I was a paid office manager for the Sane Nuclear Policy Committee, then later for Women’s Strike for Peace and the Nuclear Weapons Freeze movement, and finally for the American Friends (Quaker) Service Committee.  My main interest has long been in world peace:

  • To what extent could it be taught?
  • What are the essential ingredients of intercultural understanding and acceptance?
  • What does empathy have to do with understanding differences?

It is no surprise that I have fallen in with Occupiers.  I find them particularly engaging because they are trying to do what I failed to do – discover and employ the most important fundamental of peace-making – creative alternatives to violence.

I have read some, listened a lot, and thought a great deal about the works of Gene Sharp, Richard Gregg and others, and the practices of Gandhi, Mandela, Schweitzer, Havel and Walesa, the Berrigan brothers, and Catholic Worker activists.

When the recent uprisings began in the Middle East, I started reading Al Jazeera and several foreign English language sources.  I recognized at last some hope for stopping the destruction of this failing world and for rehabilitating our decadent American democracy.

I see the free Internet as an aid to improving international understanding, and nonviolent revolution as a means toward a human future.

 

Then came Hitler (Quaker reflections, Part 2)

A continuing series by guest author Jean Gerard

I was raised in the early 20th century by a conservative middle class family.  My father educated himself and became a teacher of geology and geography in a large high school in Pittsburgh.

Unemployed during Great Depression
Store vacancies & unemployment during Great Depression. Photo by Dorothea Lange, in public domain.

Dependent upon coal and steel, Pittsburgh suffered from strikes, pollution, and racial and class tensions among social groups– the very rich, middle class professionals, and many immigrant poor.

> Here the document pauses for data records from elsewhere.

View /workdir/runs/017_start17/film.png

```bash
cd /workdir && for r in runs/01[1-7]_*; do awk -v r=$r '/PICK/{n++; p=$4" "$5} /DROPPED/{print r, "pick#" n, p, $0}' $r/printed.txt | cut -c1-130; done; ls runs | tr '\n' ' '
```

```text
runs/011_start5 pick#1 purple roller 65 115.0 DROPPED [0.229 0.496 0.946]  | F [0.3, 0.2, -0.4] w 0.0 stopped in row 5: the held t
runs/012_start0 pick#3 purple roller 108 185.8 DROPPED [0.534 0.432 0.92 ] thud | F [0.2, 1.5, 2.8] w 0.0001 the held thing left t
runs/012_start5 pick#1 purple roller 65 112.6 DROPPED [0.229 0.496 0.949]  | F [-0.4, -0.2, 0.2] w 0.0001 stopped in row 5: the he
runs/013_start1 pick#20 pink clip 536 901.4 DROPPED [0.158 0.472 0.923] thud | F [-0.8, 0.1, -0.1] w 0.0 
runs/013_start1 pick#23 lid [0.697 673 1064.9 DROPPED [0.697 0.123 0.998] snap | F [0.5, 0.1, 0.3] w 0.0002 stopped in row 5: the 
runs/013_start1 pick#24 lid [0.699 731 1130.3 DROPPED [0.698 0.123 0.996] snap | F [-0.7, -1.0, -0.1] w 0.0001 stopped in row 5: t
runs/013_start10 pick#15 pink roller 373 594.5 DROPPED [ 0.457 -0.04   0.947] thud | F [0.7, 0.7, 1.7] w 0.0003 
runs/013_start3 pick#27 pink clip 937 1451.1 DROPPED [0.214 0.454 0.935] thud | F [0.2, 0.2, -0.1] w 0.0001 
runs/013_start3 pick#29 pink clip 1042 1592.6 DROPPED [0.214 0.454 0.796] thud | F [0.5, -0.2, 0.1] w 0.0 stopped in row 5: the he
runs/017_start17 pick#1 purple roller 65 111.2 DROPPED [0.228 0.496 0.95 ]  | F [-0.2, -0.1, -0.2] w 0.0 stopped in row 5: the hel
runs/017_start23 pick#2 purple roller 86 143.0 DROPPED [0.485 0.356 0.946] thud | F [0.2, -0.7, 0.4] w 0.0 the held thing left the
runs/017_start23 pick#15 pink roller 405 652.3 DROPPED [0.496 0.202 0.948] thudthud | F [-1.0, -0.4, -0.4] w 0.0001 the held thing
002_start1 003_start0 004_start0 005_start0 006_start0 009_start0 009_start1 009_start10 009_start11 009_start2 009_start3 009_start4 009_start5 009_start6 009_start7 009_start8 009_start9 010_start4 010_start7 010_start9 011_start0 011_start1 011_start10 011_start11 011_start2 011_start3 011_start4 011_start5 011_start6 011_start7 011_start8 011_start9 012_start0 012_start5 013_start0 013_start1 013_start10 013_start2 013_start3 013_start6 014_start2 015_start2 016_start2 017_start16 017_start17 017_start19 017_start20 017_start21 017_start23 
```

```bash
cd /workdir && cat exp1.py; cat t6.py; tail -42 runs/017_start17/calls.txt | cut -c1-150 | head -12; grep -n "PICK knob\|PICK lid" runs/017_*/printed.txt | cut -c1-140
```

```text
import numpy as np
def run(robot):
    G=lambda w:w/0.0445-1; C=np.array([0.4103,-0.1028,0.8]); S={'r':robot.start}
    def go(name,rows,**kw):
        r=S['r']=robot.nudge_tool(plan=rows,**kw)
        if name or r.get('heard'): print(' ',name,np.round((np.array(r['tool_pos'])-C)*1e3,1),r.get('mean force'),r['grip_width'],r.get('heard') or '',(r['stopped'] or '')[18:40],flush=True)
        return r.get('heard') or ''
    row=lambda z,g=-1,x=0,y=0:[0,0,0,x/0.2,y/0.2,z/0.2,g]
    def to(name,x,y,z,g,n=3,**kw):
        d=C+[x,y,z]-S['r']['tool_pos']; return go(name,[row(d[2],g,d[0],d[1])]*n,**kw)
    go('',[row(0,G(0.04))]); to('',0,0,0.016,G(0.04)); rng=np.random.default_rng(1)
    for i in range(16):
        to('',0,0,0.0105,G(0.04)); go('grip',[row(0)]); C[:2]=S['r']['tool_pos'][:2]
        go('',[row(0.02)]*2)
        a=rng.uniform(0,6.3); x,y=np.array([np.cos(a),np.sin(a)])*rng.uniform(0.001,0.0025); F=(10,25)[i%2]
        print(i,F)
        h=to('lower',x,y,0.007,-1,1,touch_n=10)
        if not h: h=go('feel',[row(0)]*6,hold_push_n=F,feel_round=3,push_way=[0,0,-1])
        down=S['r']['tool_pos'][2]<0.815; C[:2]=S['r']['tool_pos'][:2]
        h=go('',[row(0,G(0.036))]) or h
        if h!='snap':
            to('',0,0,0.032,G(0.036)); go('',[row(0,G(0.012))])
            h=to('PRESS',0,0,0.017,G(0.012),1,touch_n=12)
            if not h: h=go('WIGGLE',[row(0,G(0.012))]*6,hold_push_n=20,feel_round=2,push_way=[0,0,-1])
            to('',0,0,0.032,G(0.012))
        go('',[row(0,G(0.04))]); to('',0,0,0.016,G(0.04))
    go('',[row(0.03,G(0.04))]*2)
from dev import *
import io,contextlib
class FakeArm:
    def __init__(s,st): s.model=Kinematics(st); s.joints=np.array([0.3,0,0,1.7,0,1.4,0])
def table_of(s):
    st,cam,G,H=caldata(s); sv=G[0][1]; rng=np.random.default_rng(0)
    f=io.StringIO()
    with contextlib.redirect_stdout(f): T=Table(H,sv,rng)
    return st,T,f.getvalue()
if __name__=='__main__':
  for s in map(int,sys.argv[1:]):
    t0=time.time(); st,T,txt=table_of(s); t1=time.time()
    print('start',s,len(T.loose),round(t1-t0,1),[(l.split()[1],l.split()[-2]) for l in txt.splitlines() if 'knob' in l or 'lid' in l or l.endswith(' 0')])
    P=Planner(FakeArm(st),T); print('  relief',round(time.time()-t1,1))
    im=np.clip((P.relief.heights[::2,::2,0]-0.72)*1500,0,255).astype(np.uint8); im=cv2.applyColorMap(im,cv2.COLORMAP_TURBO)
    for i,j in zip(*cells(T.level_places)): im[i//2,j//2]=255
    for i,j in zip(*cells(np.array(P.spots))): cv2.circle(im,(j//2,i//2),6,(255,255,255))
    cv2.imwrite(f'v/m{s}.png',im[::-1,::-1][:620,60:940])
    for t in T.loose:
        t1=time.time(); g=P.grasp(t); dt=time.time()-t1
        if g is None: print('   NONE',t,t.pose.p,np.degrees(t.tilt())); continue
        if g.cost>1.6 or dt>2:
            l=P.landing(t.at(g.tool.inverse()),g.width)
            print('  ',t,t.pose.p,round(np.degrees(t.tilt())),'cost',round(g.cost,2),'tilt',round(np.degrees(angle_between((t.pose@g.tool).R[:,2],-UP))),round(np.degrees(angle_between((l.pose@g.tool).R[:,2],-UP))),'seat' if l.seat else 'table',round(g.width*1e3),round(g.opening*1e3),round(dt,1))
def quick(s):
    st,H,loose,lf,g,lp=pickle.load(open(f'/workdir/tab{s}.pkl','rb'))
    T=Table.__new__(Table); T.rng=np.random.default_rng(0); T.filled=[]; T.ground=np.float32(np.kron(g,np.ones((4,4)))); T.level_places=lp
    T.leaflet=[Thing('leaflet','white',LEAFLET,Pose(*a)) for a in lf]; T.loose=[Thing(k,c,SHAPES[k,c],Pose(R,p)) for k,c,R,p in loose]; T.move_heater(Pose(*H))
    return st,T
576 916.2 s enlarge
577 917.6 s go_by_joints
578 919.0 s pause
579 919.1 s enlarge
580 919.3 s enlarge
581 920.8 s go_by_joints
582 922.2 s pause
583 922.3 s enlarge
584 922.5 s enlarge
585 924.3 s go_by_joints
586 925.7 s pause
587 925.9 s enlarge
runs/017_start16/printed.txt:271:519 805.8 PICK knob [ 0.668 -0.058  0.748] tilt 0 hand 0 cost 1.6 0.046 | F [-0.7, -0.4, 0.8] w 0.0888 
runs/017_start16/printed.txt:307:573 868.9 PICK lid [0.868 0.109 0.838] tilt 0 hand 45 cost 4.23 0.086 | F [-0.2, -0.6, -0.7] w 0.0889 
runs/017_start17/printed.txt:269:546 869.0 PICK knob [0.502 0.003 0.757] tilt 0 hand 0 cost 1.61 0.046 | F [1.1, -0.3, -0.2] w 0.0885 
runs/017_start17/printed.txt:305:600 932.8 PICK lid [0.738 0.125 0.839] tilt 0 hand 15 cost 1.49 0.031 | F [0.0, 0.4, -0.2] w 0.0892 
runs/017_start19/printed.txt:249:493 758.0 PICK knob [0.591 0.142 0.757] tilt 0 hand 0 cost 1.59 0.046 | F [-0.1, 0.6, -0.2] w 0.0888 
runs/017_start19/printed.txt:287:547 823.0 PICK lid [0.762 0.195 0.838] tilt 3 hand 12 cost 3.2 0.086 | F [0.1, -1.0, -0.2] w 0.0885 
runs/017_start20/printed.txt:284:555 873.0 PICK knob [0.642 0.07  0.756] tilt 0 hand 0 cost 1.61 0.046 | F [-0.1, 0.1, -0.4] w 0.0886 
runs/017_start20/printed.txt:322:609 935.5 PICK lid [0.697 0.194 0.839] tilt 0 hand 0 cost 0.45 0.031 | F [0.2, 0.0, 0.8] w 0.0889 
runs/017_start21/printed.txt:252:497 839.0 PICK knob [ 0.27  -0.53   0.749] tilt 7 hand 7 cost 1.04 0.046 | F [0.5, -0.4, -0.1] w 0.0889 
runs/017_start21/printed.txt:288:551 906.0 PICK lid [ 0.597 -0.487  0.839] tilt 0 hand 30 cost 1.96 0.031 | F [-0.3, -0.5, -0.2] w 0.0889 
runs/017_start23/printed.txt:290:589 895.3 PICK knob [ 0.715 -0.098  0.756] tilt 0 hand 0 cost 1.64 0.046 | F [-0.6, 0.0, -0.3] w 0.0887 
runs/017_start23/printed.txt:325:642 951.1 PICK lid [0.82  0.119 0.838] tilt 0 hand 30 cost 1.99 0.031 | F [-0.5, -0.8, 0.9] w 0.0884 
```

Children observed or experienced discrimination every day:  the Italian boy who couldn’t speak or read English; the Jewish girl with the violin and the heavy accent; the eight Catholic kids who moved in next door. “I don’t know what you see in those people!” my older sister used to say.

Thousands of “working stiffs” were slaving for next to nothing in the mines and mills, under a system that, in spite of temporary reforms here and there, would persist and eventually destroy the very idea of “liberty and justice for all” to which I swore allegiance every morning.

During the Great Depression, teachers were lucky to keep their jobs. Consequently, every Saturday my father bought large sacks of groceries and gave them away to sad-faced, lost men slouching on sidewalks.

By the time Franklin Roosevelt  came on the scene, my family was split by the politics of middle-class prejudice. I came to see how changes of the New Deal improved the lives of some of my friends even while they enraged others.

Then came Hitler, screeching over radio static from Germany. His ovens turned his country (and the land of my ancestors) into a living hell. By the mid-1930s he had almost made a Communist out of me – but not quite.

I sympathized, but didn’t join any political party because I was too confused and individualistic to join anything. It never crossed my mind that I had the same instinctive fear of consequences that had kept Hitler’s people voiceless–and now again has brought most of us Americans to a state of voluntary amnesia.

I was a political coward. I refused to take responsibility for fear of risking my safety.  I remained an observer with a guilty conscience.